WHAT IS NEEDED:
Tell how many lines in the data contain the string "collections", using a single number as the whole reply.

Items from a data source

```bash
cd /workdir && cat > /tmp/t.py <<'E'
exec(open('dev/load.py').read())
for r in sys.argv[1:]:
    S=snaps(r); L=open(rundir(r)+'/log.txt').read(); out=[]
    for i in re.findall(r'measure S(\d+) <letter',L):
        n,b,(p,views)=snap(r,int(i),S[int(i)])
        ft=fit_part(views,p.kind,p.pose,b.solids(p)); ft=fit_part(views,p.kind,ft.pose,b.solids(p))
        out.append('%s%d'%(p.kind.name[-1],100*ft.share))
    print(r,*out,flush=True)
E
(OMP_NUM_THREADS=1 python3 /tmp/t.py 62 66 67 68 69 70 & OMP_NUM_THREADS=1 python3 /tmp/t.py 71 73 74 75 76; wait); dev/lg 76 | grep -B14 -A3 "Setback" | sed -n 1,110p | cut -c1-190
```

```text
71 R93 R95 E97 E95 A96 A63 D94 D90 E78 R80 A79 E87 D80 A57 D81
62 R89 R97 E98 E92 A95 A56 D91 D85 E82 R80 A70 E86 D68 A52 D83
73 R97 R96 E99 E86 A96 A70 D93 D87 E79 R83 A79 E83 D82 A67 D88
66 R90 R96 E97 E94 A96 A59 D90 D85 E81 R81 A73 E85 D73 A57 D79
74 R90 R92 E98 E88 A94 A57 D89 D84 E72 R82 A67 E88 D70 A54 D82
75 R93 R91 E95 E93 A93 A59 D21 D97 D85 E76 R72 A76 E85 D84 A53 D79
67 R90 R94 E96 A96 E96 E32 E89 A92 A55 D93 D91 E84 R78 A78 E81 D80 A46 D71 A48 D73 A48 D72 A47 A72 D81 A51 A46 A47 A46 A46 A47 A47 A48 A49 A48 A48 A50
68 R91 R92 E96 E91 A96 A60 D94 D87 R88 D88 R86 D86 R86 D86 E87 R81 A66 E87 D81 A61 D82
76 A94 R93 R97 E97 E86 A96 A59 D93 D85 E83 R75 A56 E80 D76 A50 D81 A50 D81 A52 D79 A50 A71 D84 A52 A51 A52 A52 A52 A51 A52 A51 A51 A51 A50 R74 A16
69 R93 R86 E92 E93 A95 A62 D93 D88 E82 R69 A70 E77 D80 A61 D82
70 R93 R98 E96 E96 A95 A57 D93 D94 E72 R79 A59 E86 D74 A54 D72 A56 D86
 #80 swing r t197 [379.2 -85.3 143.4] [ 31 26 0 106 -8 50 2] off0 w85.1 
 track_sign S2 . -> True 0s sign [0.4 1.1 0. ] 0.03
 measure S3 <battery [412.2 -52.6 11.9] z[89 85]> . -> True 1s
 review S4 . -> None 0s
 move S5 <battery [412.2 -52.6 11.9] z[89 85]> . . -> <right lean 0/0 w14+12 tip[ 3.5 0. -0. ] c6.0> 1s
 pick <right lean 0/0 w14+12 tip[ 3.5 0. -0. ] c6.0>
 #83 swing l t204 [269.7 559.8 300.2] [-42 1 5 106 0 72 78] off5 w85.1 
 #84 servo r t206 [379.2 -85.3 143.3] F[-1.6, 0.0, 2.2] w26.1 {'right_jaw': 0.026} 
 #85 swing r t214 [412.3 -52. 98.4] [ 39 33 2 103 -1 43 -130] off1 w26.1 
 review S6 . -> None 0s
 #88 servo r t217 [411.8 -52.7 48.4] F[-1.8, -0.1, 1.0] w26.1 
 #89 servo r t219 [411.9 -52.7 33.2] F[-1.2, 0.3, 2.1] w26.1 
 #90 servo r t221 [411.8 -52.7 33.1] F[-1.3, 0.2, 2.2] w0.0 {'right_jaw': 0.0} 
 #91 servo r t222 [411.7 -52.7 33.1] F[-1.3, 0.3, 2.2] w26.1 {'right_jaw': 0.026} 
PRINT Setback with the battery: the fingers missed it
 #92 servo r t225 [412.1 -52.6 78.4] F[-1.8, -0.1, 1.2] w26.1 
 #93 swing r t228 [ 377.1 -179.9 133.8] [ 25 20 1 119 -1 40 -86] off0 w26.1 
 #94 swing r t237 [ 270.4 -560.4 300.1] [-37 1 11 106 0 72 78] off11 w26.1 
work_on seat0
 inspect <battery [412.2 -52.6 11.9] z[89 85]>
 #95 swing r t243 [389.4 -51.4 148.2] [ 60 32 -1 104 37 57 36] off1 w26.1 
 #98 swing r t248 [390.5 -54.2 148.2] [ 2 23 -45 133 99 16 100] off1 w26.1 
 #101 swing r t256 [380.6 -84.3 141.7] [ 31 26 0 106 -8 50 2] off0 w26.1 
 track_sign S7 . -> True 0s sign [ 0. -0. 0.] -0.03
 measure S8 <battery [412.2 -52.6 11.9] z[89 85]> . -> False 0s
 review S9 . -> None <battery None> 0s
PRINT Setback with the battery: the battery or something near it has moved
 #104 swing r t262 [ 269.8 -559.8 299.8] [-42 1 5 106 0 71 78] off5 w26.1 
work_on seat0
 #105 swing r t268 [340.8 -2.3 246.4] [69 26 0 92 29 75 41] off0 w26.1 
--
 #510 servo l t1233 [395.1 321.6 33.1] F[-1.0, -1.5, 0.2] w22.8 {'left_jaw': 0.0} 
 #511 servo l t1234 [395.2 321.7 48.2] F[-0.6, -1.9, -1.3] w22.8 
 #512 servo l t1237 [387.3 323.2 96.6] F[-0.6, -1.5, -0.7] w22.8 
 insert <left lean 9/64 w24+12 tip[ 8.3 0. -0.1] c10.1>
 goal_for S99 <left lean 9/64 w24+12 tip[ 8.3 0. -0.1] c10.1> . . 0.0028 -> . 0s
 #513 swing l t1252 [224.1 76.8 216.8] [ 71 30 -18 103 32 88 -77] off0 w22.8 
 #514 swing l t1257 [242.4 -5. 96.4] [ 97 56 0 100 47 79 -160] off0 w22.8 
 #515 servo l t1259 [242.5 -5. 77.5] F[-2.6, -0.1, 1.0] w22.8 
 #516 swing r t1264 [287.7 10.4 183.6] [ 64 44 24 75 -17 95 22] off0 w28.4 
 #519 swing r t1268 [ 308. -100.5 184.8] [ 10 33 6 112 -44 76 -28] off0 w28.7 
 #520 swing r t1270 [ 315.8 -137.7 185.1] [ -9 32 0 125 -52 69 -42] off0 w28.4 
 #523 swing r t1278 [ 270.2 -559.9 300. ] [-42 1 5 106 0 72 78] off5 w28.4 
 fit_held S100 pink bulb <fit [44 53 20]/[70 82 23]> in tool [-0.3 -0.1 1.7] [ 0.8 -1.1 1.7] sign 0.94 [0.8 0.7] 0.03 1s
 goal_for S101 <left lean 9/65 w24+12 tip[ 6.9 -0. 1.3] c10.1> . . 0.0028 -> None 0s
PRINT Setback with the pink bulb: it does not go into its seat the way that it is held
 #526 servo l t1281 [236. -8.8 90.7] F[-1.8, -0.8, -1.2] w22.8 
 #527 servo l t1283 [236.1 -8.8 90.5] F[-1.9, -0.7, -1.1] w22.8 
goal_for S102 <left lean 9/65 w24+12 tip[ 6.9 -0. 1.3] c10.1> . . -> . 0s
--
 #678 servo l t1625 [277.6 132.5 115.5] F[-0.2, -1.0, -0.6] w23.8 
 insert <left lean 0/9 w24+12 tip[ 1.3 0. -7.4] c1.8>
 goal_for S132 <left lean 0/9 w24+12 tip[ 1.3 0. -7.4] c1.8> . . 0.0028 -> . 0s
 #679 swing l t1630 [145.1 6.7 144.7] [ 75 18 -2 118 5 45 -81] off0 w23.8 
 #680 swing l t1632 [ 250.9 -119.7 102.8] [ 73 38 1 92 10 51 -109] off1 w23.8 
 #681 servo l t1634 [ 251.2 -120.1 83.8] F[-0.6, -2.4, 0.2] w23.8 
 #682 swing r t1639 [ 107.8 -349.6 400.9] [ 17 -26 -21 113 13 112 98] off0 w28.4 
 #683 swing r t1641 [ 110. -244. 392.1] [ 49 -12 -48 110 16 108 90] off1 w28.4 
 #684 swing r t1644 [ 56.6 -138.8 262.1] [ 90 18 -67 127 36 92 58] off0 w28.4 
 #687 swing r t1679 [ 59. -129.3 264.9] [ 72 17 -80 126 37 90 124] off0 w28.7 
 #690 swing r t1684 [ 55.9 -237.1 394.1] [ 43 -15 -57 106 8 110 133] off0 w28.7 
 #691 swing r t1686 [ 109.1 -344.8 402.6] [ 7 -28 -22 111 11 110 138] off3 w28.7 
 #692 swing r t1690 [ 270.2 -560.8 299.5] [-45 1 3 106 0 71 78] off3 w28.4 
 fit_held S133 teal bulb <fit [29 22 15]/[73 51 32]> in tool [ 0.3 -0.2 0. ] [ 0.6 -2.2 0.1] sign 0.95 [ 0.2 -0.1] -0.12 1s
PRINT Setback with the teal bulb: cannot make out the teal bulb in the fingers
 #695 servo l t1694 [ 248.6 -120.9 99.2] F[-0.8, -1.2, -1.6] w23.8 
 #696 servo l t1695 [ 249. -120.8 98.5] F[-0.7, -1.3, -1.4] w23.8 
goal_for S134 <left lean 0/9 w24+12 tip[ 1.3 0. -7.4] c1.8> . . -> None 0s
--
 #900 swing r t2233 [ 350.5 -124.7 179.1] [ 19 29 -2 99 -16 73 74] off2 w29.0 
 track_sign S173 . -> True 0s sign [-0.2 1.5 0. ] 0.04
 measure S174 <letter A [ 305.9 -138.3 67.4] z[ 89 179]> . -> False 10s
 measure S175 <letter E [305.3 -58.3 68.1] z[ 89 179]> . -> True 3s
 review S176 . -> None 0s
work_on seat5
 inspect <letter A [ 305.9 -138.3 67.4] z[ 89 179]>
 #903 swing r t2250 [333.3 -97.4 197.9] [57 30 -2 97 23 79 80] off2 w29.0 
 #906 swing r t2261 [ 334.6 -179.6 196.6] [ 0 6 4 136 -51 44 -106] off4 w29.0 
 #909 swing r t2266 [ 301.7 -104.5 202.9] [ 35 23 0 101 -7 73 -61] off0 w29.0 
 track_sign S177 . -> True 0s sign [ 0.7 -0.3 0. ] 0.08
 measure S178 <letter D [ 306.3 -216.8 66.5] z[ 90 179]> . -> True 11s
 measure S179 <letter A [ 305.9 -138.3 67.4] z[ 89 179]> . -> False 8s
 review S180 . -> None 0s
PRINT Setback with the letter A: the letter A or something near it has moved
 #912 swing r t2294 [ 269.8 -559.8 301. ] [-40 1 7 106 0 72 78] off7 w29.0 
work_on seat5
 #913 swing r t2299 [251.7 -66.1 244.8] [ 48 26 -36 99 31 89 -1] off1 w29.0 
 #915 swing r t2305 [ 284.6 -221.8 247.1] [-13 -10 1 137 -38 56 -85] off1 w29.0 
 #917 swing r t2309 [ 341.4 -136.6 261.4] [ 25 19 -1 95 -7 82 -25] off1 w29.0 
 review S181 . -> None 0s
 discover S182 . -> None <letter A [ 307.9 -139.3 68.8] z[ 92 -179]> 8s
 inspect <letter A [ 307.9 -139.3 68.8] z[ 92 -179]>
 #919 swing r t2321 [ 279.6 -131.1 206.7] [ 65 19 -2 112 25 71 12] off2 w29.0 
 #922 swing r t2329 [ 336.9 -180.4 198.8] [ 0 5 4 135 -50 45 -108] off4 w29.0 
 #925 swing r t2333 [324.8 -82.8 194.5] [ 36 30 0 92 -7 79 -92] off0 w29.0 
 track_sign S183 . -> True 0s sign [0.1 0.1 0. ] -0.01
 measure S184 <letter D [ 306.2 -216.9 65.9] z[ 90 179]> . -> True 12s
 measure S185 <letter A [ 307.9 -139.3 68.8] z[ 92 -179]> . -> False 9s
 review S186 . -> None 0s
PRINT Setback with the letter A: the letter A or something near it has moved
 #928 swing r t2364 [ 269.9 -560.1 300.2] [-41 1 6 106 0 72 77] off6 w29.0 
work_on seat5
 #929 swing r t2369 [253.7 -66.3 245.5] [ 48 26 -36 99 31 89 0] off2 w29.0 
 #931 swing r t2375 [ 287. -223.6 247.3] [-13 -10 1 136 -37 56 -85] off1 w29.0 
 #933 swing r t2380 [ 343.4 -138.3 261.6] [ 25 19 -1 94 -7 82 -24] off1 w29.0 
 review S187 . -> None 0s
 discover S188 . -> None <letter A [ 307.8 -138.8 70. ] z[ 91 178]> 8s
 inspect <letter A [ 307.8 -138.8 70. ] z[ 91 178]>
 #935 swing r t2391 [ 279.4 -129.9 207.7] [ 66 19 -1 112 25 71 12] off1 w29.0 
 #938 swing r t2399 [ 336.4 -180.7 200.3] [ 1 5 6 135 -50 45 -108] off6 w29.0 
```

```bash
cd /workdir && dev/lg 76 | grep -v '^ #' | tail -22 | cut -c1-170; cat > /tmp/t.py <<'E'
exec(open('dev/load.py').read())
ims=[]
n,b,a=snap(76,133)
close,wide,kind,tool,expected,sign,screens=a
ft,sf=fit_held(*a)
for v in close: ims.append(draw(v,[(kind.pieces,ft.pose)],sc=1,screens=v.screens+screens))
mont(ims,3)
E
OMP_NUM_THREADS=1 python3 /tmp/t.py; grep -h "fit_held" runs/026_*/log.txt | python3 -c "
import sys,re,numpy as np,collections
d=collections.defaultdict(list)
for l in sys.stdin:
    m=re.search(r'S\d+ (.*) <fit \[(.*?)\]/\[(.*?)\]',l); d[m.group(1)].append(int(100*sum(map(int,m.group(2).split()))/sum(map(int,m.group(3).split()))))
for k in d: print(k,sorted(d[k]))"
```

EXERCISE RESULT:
2